These beautiful, velvety-leaved plants are breathtaking when full sized. The photos online have captured the desire and imagination of nearly any houseplant enthusiast who’s seen them, and I’m no exception.
I’d always thought they would be too hard to care for, or too needy, but after I had such success with my little Anthurium pendens and saw a plant friend selling one for a phenomenal price…I decided to give it a shot. I have an Ikea glass cabinet set up as a grow case, and figured I could baby it there.
To my delight, it was easier to grow and care for than I’d thought! I’ll preface all my description of care requirements and set up with the note that my plant came from a small propagated segment very close to seedling size. I can’t speak to how care changes for larger plants, but my smaller plant does well.
I’ve updated this post as of April, 2024, to include affiliate links and the result of my potting experiment. Affiliate links help pay for my server costs! If this post is helpful for you, please consider using my links to shop.
Care at a Glance
Temperature: 75 – 85F is ideal
Light: Very bright indirect; hang in a window or provide a dedicated grow light
Watering needs: Needs regular water, should dry almost entirely before being watered again
Humidity: 50% – 80% is ideal; the higher end preferably
Soil: Use a well-draining mix; 50% pumice and/or orchid bark at least, with a high quality houseplant soil as the rest.
Fertilizer: Offer regularly during the growing season; balanced or higher in Nitrogen
Potting your Anthurium warocqueanum
As my confidence with my plant has grown, I’ve adjusted my growing methods to find what works best in my growing conditions and with my habits.
Originally, I had my Queen in a hanging basket, using sphagnum to keep the soil and orchid bark contained in the large grid. This worked reasonably well, especially when we had to travel for work trips and friends had to watch the house for us. In a basket-style pot, hanging in the window, the care directions are easy: water it whenever you touch the moss on top and it feels dry. For my black-thumb house-sitting friend, I told her if she was worried, to just water it every day.

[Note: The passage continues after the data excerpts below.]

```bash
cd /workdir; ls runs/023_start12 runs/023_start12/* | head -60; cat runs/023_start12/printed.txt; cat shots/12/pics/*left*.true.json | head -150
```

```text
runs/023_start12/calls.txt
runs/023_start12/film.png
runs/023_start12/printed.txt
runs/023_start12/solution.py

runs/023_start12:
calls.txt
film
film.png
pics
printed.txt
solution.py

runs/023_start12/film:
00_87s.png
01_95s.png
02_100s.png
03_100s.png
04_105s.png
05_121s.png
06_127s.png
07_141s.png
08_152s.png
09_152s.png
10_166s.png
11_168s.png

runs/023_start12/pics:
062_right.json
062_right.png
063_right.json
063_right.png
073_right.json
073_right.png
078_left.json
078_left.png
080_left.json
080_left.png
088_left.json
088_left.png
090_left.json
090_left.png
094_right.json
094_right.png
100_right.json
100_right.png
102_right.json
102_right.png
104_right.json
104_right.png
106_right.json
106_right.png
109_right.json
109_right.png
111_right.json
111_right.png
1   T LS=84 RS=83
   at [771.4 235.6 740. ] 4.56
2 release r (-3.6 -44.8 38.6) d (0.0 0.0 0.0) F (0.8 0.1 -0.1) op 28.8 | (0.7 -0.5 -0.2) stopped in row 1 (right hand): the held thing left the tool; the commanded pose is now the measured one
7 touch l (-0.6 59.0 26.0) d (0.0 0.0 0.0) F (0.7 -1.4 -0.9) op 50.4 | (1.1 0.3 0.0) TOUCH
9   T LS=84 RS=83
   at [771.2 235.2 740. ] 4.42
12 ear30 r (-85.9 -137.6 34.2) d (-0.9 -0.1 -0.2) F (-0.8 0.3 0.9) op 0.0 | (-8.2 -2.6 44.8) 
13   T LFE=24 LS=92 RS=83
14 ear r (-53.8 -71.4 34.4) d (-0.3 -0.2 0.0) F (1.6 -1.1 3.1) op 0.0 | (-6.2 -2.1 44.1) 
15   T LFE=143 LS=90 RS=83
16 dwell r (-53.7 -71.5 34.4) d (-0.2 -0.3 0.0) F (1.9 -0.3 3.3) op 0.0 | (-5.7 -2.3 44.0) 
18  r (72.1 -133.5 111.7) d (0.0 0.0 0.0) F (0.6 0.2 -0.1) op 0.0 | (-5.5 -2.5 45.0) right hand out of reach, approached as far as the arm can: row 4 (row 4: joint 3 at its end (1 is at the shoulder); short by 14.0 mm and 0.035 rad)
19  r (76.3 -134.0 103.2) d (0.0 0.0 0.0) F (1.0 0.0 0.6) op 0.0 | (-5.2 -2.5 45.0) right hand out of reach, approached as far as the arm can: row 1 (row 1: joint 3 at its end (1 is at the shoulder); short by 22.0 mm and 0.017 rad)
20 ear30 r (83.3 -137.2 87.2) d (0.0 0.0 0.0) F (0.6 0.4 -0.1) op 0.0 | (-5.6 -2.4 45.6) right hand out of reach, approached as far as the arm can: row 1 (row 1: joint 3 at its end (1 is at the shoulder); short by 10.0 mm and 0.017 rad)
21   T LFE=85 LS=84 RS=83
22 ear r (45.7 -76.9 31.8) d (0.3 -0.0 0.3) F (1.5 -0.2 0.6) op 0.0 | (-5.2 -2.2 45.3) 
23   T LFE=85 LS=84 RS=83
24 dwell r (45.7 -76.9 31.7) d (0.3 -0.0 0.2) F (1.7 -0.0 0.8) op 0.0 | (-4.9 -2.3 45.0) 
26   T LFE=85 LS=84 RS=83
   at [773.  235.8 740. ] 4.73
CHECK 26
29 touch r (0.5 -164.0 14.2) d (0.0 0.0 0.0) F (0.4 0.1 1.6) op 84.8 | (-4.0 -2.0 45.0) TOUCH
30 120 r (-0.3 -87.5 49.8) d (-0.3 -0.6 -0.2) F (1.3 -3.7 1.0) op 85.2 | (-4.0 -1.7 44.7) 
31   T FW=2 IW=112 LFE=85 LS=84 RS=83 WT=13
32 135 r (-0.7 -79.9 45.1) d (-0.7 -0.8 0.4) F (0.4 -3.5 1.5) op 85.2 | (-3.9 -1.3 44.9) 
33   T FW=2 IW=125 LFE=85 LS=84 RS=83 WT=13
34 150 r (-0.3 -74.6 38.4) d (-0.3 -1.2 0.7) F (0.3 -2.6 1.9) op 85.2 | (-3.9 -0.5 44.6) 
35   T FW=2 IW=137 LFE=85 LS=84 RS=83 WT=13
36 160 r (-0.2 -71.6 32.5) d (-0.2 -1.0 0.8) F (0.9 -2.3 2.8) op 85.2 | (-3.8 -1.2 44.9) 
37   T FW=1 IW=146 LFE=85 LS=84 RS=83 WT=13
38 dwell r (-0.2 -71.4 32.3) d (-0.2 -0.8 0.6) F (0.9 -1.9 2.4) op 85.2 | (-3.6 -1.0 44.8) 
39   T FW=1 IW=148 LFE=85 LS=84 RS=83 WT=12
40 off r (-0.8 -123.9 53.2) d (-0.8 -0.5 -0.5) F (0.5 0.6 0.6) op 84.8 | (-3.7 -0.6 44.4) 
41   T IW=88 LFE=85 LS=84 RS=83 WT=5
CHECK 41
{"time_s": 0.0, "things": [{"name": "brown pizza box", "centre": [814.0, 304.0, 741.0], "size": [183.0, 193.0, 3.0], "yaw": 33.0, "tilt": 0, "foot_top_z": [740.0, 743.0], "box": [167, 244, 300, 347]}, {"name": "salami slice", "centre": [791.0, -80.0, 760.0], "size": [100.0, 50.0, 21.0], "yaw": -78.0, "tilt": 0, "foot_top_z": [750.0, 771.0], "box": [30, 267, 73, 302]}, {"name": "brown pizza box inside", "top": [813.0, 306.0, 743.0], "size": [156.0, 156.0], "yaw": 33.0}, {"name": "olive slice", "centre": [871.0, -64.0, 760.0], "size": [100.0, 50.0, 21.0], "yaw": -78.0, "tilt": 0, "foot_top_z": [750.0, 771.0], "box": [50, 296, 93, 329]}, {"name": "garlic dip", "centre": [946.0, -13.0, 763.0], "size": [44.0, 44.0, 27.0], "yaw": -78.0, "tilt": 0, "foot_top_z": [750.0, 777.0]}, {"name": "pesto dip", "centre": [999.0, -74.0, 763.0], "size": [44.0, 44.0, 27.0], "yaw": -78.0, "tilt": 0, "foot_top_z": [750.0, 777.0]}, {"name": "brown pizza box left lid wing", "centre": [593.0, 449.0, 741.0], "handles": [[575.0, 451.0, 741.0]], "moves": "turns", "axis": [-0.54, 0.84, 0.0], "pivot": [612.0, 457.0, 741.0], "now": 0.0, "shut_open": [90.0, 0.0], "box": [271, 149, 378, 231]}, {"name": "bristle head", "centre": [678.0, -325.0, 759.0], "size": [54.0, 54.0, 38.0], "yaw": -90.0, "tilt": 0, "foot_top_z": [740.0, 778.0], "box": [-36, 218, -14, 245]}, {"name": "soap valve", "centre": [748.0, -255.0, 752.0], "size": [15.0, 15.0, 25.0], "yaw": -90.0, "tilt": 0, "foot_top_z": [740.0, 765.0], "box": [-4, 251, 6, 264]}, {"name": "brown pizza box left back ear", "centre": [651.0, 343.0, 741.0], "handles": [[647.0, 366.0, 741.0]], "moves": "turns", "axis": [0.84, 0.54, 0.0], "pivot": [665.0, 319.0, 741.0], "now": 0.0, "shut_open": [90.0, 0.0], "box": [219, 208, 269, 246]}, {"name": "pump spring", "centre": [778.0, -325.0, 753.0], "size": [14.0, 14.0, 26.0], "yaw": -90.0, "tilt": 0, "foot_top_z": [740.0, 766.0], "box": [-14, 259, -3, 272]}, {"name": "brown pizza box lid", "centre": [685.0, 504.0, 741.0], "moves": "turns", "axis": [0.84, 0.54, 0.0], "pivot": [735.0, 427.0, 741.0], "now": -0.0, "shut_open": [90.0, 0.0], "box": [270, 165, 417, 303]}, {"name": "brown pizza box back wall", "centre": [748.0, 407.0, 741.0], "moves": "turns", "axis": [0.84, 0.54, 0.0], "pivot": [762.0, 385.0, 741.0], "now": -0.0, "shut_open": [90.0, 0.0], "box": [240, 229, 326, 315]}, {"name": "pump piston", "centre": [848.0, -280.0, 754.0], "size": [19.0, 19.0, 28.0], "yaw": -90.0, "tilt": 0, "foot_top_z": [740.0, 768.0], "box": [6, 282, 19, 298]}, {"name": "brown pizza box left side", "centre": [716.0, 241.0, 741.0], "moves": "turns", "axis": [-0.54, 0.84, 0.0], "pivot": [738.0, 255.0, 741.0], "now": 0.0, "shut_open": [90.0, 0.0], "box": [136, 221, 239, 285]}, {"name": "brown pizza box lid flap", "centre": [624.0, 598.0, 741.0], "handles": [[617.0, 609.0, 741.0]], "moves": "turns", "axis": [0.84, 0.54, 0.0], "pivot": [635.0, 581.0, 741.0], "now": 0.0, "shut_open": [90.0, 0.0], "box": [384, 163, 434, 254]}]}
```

In the basket-style pot, that level of watering is acceptable: the excess water drains right out, and the roots have easy access to the air. In habitat, they grow as epiphytic plants, meaning they grow attached to other plants or surfaces with their roots exposed to air. They tend to get their water and nutrients from the air, rain, or debris surrounding them, rather than growing roots down into the soil. This adaptation is why they tolerate, and even thrive, getting dry before being thoroughly watered again.
Hanging basket style pots work very well if you’re worried about over-watering, or want to easily carry the plant into the shower for a nice steam treatment in the morning. I kept my Warocq in the basket style pot for over a year, and it thrived! I did however discover challenges in keeping it watered enough, especially as it developed a larger root system and needed to be watered more frequently.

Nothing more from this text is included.